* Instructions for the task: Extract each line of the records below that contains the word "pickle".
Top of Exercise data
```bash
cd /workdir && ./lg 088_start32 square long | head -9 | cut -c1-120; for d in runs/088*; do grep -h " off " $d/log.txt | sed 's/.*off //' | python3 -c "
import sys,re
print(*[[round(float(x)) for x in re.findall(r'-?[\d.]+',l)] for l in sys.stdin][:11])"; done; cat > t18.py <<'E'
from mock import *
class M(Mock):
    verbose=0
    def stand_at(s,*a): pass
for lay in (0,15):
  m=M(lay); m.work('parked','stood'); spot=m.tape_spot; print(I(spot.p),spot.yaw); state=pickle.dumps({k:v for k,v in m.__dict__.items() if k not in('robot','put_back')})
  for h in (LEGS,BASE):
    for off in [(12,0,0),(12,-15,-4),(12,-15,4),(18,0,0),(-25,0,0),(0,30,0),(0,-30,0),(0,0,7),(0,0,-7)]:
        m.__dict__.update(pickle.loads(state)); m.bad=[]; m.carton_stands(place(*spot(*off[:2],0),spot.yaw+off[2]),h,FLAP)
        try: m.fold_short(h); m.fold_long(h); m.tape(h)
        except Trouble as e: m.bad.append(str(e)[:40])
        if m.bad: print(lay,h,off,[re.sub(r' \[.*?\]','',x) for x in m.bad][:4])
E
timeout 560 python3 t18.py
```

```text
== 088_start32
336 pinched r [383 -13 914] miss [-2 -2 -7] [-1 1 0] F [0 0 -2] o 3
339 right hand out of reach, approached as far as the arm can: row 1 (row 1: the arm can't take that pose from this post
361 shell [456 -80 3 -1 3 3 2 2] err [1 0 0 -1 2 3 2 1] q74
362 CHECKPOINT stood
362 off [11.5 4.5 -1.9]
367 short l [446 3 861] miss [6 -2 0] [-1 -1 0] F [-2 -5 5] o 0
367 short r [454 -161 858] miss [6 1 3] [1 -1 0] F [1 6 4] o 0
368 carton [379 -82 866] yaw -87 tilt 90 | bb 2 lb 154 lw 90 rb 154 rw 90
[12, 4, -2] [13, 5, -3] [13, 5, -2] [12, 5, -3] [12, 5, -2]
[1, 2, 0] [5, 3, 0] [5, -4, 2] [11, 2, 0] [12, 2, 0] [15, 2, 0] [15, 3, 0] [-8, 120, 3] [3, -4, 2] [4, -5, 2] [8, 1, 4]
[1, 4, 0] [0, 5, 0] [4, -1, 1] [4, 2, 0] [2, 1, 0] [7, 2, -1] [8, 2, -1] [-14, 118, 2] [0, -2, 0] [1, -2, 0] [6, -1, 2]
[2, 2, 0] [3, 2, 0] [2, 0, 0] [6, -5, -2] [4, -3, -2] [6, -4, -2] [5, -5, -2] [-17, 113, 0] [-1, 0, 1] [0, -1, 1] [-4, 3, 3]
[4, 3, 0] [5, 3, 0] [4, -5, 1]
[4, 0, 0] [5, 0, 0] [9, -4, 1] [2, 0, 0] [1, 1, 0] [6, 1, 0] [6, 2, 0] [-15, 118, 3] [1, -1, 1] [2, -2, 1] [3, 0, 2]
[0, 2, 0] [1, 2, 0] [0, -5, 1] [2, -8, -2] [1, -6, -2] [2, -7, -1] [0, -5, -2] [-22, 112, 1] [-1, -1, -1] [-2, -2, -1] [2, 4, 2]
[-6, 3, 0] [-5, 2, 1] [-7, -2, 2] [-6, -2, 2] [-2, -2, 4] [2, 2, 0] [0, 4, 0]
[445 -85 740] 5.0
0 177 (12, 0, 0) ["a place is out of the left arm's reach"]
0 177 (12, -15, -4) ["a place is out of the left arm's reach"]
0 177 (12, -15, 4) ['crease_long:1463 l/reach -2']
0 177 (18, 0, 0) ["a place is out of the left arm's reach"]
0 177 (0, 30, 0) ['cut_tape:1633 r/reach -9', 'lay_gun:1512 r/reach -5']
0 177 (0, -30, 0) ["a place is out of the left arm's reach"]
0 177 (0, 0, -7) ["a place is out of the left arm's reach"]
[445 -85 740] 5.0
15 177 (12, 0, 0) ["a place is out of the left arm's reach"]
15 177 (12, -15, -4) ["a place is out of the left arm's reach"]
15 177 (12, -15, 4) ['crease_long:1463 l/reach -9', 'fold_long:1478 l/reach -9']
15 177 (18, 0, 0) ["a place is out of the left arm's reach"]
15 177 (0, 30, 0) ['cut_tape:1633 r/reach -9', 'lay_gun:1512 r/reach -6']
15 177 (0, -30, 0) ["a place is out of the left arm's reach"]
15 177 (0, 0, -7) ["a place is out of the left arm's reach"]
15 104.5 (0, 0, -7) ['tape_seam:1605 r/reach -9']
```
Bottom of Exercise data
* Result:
  m=M(lay); m.work('parked','stood'); spot=m.tape_spot; print(I(spot.p),spot.yaw); state=pickle.dumps({k:v for k,v in m.__dict__.items() if k not in('robot','put_back')})
        m.__dict__.update(pickle.loads(state)); m.bad=[]; m.carton_stands(place(*spot(*off[:2],0),spot.yaw+off[2]),h,FLAP)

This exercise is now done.